The whole situation subjects US-Israeli relations to enormous strain and poses an excrutiatingly difficult problem for President Reagan.

Earlier, he had condemned the movement of Israeli troops into west Beirut, calling it a violation of the agreement worked out by US special envoy Philip C. Habib, whereby more than 7,000 PLO and Syrian troops had left Beirut.

Now, in the wake of the mass killings, Reagan - expressing ''outrage and revulsion'' - recalled Israel's claim that ''its moves (into west Beirut) would prevent the kind of tragedy which has now occurred.''

The president's statement included a ''demand'' that Israeli troops withdraw ''immediately'' from west Beirut to positions occupied on Sept. 14, the day Gemayel was killed.

''During the negotiations leading to the PLO withdrawal from Beirut,'' said the Reagan statement, ''we were assured that the Israeli forces would not enter west Beirut. We also understood that following withdrawal, Lebanese Army units would establish control over the city.

''They were thwarted in this effort by the Israeli occupation which took place (Sept. 15).

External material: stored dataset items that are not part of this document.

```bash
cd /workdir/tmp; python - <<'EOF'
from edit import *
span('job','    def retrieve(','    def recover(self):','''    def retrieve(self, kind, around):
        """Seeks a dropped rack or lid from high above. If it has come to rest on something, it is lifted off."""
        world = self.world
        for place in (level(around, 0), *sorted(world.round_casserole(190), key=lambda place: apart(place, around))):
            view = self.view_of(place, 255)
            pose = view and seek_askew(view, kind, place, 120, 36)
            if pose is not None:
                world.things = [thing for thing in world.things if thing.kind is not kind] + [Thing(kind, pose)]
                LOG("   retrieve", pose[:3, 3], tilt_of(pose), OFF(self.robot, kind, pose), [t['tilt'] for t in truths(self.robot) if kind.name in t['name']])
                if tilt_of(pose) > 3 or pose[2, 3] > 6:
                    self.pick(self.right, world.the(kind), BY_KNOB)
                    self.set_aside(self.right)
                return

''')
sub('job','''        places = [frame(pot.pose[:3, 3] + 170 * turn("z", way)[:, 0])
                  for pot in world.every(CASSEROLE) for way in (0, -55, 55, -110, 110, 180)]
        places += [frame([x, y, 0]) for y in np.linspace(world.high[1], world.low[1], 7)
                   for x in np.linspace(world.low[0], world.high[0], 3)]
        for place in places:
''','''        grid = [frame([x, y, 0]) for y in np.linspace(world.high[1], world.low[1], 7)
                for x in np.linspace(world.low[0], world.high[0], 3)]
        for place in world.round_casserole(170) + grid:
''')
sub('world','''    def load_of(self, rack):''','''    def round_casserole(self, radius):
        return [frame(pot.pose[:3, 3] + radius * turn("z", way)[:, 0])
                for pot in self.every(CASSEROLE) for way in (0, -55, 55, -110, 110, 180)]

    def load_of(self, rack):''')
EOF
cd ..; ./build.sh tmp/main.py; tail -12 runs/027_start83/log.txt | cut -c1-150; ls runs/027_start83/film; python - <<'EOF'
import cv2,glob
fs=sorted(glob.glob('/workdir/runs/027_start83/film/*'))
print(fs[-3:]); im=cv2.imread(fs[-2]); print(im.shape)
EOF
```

''We strongly opposed Israel's move into west Beirut following the assassination of President-elect Bashir Gemayel, both because we believed it wrong in principle and for fear that it would provoke further fighting.''

Now, if Reagan's credibility as a peacemaker is to survive, he needs to convince Arab leaders that he does not secretly condone Israeli moves and that Israel cannot lightly flout a ''demand'' by the president of the US.

Israel, meanwhile, disclaims all responsibility for the mass killings.

On the contrary, said an Israeli foreign ministry statement in Jerusalem, Israeli troops, when they learned what was happening, intervened to prevent more killing.

It was ''only thanks to the intervention of Israeli forces, which were in west Beirut,'' the statement said, ''that the number of casualties was not much higher.''

''Israel condemns the massacre,'' the government said, and ''will to the best of its power try to prevent the recurrence of such acts between Palestinians and Lebanese.''

Israeli officials insist their army moved into west Beirut to prevent disorder in the wake of Gemayel's assassination.

The Lebanese Army, according to the Israelis, was not filling the vacuum in west Beirut.

It appears clear the Christian militiamen were allowed to pass through Israeli Army lines into the Shatila and Sabra refugee camps where the massacres took place.

Reports from Beirut indicate that the gunmen may have belonged to two right-wing Christian organizations - the Phalangist force which Gemayel had commanded, and the small ''army'' of Maj. Saad Haddad, a breakaway Lebanese Army officer whose forces are armed and trained by Israel.